Between two great symphonies--Beethoven's Second and Sibelius' Fifth--is sandwiched a new violin concerto by Hill in this week's Friday Afternoon-Saturday Evening series at Symphony Hall. It should be a well-balanced and interesting program.
An authority on French music, Edward B. Hill was born in Cambridge in 1872, studied under Paine, Chadwick, and Widor, and is now a professor of music here at Harvard. Since he first wrote his concerto for the violin in 1903 it has been revised, and, like most of his works, is pleasant and traditional in form. It is being played this week end to great advantage by Ruth Posselt, the local girl who has made good.
Beethoven's Second Symphony in D major begins the program. It was written at a time when the composer was undergoing physical and mental suffering in Heiligenstadt, where he had been sent because of his deafness. The first movement is full of outbursts and sudden silences in marked contract with the moral elevation of the second. The scherzo and finale show Beethoven's mischief and humor, racing as they do to a strange and noisy conclusion.

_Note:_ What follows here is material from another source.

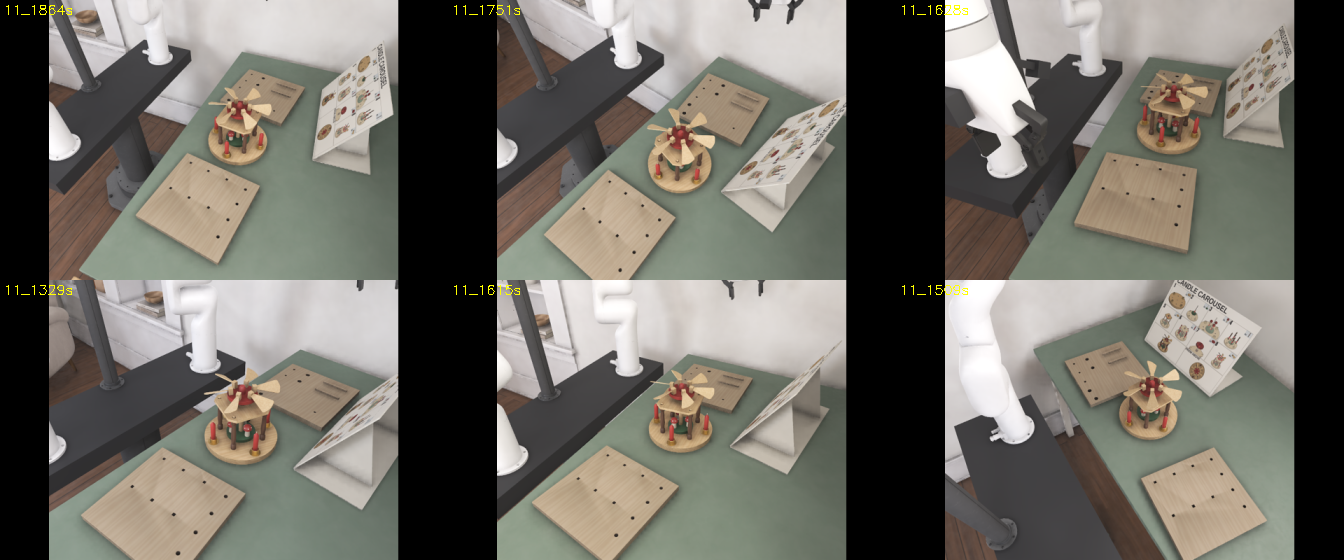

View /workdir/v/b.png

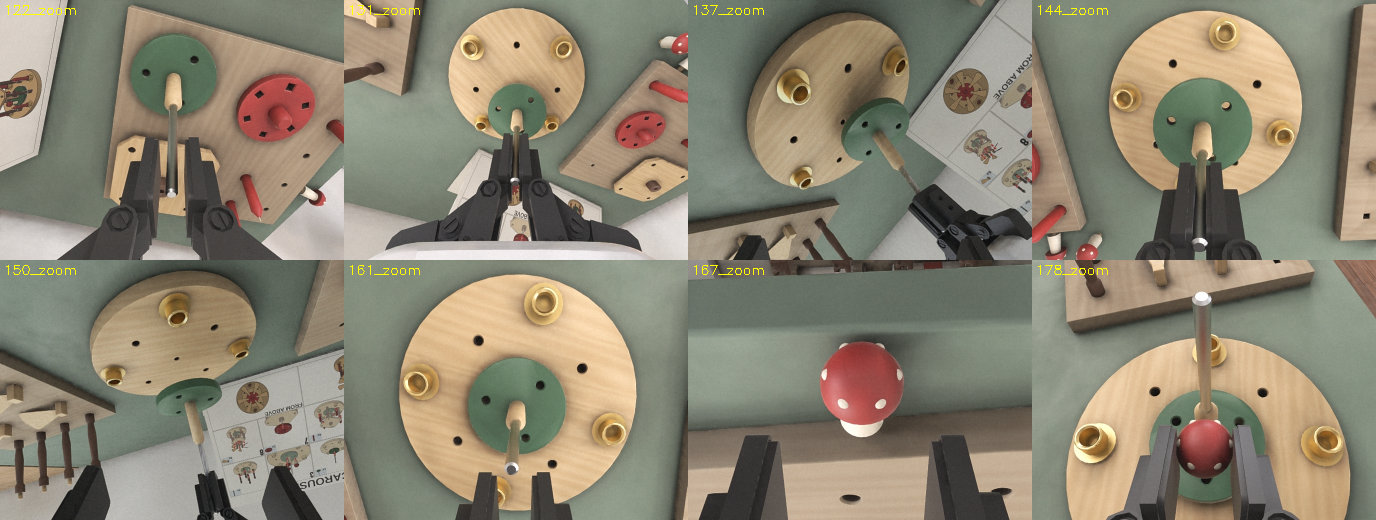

Simplicity is the earmark of Sibelius's fifth symphony which concludes the program. Written in 1914 at a time when the world was still accustomed to flowery orchestration and full, high-sounding instrumentation, this symphony is the reverse, gaining effects through elimination rather than overcrowding. Yet his style is ever free in its movement, fitting into the classical forms, yet not restricted by them. The bustling introduction of the fourth movement, and the pianissimo before the glory of the end makes an overwhelming effect. Lawrence Gilman has said, "The finale is the crown of the work, and in many ways the most nobly imagined and nobly eloquent page that Sibelius has given us."